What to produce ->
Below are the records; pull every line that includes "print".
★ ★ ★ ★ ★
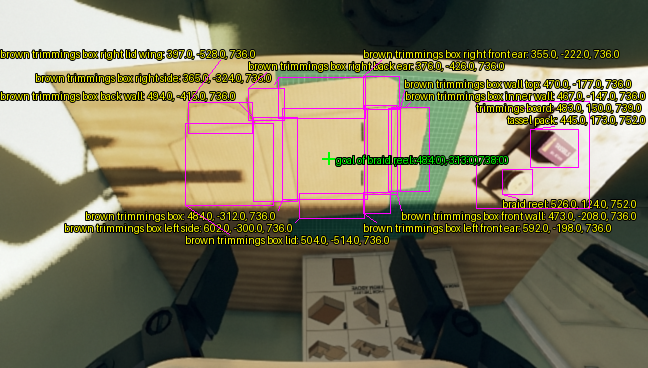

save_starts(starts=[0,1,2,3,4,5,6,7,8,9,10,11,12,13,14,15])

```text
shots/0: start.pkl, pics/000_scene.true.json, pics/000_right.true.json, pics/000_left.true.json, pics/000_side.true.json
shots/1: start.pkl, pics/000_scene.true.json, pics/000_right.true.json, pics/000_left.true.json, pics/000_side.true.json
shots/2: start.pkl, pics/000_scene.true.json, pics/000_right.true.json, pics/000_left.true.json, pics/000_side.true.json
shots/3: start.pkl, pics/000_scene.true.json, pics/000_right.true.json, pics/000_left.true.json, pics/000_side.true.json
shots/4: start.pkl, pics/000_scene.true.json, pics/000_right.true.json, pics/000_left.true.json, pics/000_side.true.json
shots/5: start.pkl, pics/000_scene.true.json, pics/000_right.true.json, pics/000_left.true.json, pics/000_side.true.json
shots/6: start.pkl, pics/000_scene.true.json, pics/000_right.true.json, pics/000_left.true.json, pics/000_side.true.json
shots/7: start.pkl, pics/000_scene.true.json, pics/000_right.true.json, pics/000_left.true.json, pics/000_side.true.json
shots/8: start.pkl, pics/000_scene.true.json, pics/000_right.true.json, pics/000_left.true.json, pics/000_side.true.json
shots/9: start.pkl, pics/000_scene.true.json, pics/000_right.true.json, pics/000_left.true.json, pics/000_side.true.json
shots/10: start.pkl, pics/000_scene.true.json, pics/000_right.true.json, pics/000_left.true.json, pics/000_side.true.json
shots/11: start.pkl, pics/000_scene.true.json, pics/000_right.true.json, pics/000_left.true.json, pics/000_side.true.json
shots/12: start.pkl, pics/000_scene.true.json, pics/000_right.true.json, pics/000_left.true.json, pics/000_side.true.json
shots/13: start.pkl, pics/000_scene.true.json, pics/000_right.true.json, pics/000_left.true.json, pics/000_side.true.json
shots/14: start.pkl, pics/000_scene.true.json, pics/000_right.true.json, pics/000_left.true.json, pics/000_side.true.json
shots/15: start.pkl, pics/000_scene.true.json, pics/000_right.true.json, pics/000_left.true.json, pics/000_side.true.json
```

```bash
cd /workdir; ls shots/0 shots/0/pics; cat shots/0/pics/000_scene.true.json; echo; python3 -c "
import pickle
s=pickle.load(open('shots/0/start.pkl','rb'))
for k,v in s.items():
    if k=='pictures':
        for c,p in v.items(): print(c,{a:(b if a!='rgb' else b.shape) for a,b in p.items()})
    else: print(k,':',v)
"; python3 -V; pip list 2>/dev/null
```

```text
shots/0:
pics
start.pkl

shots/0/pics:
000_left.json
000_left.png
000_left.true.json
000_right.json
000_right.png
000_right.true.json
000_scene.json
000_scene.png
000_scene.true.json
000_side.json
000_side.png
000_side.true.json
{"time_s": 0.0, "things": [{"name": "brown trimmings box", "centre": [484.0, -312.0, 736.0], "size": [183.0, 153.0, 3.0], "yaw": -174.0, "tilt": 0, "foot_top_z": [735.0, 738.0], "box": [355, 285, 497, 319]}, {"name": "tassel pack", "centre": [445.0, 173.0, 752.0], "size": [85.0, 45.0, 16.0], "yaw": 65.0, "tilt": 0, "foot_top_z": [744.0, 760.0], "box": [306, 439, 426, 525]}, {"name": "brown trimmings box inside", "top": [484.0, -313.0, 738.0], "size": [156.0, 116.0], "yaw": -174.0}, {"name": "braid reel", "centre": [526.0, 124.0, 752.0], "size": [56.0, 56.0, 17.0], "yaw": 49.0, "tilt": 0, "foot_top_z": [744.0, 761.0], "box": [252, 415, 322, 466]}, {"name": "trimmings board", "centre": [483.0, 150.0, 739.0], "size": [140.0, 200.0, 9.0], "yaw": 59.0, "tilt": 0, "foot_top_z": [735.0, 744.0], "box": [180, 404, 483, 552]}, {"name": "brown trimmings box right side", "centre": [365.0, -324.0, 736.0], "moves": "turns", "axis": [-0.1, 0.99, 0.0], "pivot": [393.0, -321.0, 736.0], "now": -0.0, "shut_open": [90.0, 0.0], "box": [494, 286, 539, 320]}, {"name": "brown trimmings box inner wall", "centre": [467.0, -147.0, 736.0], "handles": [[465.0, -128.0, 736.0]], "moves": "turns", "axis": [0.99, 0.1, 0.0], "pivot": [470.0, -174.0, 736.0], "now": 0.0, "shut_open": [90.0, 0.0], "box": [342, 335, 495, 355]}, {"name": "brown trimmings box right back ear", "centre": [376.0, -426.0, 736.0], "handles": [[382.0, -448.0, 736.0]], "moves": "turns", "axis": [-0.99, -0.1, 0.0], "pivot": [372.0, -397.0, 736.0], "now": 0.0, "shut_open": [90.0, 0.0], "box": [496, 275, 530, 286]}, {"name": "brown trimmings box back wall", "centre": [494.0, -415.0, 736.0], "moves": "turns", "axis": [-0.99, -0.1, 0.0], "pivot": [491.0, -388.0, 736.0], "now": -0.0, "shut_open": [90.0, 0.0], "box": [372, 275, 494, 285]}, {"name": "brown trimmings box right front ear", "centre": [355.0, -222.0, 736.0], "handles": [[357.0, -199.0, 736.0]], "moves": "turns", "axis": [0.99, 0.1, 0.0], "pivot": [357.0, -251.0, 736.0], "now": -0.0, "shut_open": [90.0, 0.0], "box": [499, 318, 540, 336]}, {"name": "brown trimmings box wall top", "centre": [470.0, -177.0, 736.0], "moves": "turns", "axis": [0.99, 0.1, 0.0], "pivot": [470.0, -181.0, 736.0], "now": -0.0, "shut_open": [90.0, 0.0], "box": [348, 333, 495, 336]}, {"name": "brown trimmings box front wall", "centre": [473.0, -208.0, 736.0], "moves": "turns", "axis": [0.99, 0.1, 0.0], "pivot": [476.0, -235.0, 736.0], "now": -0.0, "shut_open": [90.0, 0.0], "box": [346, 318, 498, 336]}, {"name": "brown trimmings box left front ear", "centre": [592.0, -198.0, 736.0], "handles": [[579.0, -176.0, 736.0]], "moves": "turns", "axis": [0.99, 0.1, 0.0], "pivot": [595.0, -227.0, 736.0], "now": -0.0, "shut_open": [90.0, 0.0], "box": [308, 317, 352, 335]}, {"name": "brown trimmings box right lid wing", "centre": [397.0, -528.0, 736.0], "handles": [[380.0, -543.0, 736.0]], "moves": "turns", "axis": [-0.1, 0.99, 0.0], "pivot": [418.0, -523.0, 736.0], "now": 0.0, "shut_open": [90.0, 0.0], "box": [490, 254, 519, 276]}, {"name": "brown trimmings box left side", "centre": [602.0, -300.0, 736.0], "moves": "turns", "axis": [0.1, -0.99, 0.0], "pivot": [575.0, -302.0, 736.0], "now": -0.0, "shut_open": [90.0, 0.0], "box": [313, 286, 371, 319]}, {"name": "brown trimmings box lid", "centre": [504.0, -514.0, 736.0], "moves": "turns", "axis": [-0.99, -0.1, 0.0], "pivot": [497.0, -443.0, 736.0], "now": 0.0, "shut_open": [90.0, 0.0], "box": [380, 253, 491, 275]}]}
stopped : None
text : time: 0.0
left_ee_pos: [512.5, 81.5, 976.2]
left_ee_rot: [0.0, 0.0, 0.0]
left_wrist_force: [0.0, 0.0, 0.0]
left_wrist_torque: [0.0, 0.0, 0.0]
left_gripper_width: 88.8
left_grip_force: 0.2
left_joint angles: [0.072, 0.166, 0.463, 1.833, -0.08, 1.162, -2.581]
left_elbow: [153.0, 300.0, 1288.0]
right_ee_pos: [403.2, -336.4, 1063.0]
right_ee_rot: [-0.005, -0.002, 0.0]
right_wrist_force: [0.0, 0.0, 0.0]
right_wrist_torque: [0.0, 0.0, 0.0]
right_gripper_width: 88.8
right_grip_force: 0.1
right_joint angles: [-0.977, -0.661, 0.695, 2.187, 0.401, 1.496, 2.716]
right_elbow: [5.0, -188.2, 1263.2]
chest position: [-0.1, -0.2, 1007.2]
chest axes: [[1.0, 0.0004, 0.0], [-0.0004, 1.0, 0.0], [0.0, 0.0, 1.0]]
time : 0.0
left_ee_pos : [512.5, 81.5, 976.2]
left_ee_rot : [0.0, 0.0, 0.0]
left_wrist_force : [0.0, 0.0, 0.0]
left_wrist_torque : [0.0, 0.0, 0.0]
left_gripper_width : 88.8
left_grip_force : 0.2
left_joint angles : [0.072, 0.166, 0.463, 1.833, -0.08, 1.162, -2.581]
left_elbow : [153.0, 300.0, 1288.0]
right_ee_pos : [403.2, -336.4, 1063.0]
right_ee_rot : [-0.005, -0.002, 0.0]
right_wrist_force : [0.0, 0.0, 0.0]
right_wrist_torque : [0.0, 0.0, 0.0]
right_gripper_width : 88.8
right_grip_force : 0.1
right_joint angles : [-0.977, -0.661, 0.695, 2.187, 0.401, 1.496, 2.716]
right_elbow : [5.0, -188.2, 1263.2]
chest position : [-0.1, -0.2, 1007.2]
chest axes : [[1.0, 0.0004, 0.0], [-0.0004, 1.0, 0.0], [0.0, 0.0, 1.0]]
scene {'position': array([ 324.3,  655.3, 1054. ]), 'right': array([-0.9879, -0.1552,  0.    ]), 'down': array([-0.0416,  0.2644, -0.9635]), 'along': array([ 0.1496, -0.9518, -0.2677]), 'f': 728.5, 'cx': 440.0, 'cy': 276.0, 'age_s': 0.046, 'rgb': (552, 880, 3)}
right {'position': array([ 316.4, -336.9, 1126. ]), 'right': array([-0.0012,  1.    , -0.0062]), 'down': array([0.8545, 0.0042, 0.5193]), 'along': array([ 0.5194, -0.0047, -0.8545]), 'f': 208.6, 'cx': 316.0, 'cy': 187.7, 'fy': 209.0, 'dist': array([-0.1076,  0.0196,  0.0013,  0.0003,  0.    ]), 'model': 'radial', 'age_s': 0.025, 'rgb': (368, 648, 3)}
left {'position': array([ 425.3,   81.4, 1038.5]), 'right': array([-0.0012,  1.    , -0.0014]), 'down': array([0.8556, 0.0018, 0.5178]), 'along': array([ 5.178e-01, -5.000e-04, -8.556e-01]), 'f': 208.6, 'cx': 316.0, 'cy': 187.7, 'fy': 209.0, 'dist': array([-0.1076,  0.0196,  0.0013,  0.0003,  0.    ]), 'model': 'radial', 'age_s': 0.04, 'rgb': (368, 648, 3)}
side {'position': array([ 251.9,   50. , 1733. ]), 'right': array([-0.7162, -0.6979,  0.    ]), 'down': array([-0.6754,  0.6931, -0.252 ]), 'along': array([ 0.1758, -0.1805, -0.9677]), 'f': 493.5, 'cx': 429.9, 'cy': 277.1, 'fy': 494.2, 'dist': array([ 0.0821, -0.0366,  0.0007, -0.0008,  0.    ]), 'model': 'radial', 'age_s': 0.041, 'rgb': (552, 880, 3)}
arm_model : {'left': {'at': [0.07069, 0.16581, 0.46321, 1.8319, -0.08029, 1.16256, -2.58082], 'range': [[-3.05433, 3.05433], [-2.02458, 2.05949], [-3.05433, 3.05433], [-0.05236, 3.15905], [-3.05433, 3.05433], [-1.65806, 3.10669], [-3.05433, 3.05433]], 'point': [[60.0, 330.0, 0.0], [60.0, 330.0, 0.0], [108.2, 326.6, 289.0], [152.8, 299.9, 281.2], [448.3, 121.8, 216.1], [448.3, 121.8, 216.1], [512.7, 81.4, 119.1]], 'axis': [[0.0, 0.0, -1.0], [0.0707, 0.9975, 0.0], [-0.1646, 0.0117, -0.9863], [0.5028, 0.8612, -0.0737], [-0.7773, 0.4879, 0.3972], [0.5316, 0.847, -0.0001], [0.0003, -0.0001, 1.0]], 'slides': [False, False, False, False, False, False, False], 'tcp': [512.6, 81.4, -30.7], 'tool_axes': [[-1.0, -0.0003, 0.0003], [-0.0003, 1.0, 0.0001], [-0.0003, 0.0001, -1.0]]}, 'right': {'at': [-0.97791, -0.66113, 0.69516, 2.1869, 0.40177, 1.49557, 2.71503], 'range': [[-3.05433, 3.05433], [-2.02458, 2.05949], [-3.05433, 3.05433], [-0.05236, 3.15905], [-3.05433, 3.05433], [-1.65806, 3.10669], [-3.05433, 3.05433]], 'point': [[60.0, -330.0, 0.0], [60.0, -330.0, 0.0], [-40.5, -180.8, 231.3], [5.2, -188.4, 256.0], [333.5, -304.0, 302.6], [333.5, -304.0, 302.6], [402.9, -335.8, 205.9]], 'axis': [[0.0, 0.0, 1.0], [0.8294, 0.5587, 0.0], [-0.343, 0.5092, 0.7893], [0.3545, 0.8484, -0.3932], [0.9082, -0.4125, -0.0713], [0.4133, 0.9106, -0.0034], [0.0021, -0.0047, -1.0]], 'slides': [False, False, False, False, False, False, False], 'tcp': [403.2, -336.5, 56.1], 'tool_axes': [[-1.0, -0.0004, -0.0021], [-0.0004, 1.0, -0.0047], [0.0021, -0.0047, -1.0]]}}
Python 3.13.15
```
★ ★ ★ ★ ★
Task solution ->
        for c,p in v.items(): print(c,{a:(b if a!='rgb' else b.shape) for a,b in p.items()})
    else: print(k,':',v)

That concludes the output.